First of all, it’s worth remembering that an analogue video signal, which is what a VGA card generates, has no inherent horizontal resolution. The signal source generates a specific number of horizontal scanlines one below the other (which determines vertical resolution) at a specific refresh rate, which the monitor must be able to adapt to, but the level of detail on the horizontal axis is simply whatever the source manages to produce. A CRT monitor will not care. (LCDs on the other hand might, as they actually do try to recover the original framebuffer pixels to match them against their own pixel grid. But more on that later.) This is why some people would sometimes speak of ‘200-line’ or ‘400-line’ modes, and why the conventional notation for screen modes (e.g. ‘576i’ or ‘720p’) only mentions the vertical resolution (though for digital video it no longer really makes sense). It can be occasionally good to know when performing obscure video mode tricks.
Furthermore, though it’s conventionally called ‘the VGA resolution’, 640×480 is not the only resolution at which VGA is able to operate. In text mode, it generates a 400p analogue video signal at 70 Hz refresh rate. A VGA-compatible monitor has to be able to show 480 scanlines in graphics mode, so it surely should be able to display a mere 400 of them when in text mode.

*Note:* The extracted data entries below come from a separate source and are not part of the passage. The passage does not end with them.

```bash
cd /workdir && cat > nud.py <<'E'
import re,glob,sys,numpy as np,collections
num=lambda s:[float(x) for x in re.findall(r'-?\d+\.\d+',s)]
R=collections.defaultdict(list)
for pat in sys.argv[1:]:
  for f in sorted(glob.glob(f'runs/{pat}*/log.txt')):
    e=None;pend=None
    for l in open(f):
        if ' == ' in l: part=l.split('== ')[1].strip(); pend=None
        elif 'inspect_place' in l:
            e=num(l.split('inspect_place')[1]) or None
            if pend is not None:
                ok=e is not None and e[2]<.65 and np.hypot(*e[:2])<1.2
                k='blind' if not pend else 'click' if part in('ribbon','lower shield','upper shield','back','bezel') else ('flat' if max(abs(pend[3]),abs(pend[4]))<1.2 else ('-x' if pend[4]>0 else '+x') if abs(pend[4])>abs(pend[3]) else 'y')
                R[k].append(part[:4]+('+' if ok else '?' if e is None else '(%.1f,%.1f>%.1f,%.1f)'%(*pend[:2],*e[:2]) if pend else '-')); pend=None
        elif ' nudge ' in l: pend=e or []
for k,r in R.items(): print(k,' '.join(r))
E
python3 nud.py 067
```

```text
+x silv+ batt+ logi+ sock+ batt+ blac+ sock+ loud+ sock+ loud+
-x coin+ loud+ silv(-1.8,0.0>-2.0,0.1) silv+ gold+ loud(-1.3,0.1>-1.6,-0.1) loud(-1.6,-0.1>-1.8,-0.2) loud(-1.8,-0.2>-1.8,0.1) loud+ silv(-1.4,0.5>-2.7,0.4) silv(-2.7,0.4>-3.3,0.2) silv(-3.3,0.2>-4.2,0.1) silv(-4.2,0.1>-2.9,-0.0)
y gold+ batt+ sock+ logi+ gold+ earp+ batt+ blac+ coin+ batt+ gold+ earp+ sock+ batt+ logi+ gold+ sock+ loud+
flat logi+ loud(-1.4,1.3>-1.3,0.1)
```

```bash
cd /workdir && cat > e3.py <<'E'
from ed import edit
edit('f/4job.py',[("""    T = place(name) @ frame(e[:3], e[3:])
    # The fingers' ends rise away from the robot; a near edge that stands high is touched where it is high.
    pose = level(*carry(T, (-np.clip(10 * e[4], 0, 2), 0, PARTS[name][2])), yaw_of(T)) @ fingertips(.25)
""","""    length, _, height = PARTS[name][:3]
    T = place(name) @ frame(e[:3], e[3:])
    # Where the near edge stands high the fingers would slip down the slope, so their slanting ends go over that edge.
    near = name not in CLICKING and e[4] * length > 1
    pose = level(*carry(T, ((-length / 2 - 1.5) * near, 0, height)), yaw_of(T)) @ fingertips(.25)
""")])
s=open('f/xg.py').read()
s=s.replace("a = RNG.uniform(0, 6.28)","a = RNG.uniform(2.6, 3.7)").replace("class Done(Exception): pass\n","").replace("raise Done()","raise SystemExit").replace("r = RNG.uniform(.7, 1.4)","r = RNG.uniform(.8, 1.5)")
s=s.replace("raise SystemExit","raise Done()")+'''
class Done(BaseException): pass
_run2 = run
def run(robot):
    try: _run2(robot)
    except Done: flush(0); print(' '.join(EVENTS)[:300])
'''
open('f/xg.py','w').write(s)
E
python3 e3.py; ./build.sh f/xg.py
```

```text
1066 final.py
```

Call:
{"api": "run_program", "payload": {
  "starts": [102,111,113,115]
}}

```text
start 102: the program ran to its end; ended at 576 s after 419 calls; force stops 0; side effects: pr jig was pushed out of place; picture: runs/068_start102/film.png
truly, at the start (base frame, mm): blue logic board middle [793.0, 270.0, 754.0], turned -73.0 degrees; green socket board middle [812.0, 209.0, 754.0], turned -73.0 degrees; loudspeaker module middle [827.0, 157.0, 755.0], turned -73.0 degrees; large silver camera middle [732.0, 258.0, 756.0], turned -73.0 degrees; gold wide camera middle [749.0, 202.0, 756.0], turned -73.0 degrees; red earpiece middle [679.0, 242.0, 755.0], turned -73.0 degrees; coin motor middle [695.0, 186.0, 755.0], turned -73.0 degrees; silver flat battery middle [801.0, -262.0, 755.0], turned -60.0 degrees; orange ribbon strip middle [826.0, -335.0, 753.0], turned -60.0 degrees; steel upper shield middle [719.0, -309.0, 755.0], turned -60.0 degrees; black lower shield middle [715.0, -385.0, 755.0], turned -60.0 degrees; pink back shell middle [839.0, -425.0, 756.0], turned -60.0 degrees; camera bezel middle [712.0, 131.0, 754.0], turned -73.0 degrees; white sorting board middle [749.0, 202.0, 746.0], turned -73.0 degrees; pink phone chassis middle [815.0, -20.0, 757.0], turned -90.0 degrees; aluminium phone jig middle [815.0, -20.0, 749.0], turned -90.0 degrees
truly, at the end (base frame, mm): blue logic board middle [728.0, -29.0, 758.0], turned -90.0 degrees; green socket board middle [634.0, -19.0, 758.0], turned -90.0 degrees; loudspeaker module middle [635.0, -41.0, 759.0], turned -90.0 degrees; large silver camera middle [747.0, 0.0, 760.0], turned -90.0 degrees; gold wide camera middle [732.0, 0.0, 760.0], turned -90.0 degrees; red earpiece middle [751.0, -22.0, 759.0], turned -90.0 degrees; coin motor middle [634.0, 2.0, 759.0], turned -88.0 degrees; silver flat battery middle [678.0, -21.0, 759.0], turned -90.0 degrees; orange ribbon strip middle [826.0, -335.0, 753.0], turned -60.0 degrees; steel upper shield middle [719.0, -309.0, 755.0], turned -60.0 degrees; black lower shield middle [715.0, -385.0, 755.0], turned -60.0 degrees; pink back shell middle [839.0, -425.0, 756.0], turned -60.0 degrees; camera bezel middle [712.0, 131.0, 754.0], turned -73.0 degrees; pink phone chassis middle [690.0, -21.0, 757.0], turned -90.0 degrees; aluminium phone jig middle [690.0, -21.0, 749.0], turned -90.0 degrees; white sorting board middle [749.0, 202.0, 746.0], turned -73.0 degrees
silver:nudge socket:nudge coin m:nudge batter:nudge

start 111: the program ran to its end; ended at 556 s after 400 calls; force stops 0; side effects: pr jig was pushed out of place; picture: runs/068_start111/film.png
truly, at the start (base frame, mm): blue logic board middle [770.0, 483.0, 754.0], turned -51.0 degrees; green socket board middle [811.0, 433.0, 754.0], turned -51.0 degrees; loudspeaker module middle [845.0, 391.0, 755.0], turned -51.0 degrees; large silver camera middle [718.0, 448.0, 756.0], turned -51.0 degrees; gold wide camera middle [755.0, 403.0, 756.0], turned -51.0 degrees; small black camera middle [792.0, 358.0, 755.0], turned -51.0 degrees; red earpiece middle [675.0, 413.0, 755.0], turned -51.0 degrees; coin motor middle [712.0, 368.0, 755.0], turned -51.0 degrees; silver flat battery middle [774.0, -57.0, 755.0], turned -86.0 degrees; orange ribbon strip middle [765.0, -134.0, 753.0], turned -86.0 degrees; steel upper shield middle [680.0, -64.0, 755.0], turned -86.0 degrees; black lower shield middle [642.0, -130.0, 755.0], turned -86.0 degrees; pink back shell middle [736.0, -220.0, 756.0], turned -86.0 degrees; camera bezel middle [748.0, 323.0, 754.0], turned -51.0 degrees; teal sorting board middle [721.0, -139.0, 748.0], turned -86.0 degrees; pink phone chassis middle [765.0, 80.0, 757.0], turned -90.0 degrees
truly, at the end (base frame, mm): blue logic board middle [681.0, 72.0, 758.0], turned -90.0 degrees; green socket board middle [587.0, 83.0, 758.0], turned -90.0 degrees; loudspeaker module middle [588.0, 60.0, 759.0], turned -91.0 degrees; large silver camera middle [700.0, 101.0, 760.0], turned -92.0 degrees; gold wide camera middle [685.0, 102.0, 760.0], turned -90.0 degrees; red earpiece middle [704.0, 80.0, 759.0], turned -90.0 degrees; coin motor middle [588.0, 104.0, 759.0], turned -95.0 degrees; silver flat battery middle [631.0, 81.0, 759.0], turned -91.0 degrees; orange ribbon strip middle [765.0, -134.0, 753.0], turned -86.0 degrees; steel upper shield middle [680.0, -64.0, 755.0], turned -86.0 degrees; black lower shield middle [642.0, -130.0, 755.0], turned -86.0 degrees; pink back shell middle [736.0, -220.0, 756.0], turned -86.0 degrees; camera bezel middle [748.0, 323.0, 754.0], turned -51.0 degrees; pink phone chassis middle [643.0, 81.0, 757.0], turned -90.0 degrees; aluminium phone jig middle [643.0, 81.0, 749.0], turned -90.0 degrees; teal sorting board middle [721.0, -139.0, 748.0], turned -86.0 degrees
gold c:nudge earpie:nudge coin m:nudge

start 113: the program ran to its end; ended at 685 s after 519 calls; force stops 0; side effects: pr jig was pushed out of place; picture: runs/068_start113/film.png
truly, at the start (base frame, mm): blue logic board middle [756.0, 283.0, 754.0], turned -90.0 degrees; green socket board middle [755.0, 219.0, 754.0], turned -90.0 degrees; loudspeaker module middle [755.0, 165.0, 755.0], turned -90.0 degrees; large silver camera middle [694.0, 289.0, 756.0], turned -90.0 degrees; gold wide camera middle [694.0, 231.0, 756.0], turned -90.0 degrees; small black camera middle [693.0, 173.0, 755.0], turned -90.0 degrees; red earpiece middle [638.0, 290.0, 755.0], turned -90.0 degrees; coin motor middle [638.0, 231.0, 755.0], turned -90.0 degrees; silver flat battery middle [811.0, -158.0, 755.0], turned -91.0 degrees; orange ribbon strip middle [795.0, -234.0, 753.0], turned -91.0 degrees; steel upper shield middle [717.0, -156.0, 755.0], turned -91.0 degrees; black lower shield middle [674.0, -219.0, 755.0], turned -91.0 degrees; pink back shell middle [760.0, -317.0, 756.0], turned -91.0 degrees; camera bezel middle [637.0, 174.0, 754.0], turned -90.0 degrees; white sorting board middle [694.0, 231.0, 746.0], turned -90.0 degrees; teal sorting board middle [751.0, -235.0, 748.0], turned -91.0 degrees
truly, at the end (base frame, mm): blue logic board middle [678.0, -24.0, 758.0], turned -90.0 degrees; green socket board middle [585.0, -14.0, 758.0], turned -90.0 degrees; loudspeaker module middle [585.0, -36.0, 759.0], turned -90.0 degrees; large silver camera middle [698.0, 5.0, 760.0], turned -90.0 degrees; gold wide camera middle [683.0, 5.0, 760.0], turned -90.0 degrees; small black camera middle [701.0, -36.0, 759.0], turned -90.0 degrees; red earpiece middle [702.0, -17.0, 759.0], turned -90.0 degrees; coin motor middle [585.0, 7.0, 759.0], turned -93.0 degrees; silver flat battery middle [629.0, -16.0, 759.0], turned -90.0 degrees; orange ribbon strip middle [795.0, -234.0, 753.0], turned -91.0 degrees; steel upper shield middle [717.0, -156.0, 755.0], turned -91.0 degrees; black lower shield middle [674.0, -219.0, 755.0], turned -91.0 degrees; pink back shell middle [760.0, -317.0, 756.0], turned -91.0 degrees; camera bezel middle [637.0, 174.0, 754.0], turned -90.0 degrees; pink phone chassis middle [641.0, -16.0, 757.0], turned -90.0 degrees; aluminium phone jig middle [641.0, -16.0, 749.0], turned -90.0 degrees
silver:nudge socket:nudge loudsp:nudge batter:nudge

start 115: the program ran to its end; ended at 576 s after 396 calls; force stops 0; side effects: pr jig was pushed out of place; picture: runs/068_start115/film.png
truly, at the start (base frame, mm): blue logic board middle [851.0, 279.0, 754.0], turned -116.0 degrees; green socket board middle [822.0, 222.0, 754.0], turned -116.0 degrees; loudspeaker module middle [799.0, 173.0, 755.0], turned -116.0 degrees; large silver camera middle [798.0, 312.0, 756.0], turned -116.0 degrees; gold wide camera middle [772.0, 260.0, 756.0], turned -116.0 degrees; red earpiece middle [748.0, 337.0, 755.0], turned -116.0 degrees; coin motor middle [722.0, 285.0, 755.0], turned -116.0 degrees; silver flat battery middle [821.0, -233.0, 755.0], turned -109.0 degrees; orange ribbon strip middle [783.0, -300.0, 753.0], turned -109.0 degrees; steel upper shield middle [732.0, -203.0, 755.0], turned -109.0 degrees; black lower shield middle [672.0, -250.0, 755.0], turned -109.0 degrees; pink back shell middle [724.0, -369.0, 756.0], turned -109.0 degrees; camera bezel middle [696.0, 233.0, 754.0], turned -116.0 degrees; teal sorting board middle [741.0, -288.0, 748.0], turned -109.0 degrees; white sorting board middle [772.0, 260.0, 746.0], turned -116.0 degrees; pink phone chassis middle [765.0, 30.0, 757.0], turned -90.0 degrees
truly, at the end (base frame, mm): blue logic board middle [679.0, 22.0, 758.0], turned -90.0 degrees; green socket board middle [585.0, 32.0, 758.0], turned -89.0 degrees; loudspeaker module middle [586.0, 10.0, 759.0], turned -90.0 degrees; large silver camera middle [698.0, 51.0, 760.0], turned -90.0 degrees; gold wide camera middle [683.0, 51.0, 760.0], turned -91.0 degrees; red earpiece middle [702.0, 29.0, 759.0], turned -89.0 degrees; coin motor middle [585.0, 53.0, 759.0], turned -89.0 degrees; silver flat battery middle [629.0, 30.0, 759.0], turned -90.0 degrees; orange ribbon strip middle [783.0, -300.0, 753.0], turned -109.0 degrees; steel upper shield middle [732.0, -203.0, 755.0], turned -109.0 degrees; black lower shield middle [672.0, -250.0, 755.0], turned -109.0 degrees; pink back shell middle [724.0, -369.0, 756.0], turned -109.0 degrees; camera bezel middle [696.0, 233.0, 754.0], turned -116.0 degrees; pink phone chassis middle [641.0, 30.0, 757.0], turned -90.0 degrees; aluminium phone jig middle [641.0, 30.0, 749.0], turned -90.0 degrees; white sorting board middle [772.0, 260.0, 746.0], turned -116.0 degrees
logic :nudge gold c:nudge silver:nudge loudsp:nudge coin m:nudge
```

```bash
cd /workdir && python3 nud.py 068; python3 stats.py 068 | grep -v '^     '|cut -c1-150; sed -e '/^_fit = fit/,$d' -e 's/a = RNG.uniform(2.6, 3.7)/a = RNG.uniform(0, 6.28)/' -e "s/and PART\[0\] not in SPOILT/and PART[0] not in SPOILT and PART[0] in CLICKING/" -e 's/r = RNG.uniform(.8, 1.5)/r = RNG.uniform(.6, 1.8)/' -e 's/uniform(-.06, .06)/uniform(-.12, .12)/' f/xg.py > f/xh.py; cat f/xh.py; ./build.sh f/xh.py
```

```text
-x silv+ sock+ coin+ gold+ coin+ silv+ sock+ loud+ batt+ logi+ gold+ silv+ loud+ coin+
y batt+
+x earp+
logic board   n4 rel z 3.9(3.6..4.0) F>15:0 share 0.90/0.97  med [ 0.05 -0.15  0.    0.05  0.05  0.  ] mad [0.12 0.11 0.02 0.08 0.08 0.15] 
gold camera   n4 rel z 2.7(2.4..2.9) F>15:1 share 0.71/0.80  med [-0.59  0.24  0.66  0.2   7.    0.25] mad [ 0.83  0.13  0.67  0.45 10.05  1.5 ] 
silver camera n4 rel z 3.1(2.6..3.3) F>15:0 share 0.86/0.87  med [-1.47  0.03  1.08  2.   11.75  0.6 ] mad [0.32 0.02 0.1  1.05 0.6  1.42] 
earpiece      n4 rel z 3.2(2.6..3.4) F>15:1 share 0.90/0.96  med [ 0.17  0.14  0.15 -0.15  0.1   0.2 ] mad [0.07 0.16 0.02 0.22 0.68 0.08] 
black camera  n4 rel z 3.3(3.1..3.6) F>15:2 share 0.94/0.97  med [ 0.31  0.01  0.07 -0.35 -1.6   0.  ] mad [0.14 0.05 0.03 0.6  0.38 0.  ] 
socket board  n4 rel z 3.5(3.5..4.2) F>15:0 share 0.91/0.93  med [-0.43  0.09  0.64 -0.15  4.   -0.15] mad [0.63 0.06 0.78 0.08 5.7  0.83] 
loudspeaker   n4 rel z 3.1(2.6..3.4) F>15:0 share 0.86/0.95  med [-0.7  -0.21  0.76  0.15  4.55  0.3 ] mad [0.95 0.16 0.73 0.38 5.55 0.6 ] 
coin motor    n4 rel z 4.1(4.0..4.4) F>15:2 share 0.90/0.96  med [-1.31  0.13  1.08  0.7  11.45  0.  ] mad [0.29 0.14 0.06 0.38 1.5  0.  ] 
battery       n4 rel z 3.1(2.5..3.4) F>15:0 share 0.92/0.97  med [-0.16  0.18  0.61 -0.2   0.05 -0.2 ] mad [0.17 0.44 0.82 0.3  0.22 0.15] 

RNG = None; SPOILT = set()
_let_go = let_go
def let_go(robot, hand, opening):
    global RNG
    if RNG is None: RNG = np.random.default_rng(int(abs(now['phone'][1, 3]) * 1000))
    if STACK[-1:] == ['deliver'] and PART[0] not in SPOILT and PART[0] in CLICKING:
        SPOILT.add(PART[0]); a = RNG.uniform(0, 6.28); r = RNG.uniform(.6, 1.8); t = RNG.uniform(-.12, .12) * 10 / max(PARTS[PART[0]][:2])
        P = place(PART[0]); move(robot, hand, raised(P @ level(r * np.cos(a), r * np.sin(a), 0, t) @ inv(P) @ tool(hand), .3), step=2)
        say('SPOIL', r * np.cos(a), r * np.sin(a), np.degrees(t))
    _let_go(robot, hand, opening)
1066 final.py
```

At least that was the case at the time.
Of course the VGA card in text mode does, in fact, generate the signal from the glyph bitmaps of the character mode font, which actually has an inherent horizontal resolution. The most common text mode renders an 80×25 grid of character cells at 9×16 pixels each, giving text mode an effective resolution of 720×400 pixels. And you are of course right to notice that 640 pixels are not enough to store a whole single scanline of that mode.
However, character cells are merely often 9 pixels wide, and the glyph bitmaps are never. The glyph bitmaps are actually 8×16, drawn inside character cells that could be either 9×16 or 8×16. The ninth column of pixels in a character cell, if present, is not encoded in the glyph bitmap, but is generated by the graphics adapter: either entirely blank or, if the character index is in the box-drawing character range [0xC0, 0xE0), by repeating the eighth column. The EGA and VGA have a specific register responsible for switching between width-9 and width-8 character cells: sequencer register 1, bit 0. Toggling it will switch the effective horizontal resolution in text mode between 720 and 640 pixels. And when the VGA card is in 640×480 graphical mode, the character cells (now a software-only concept implemented by the video interrupt services) are 8 pixels wide.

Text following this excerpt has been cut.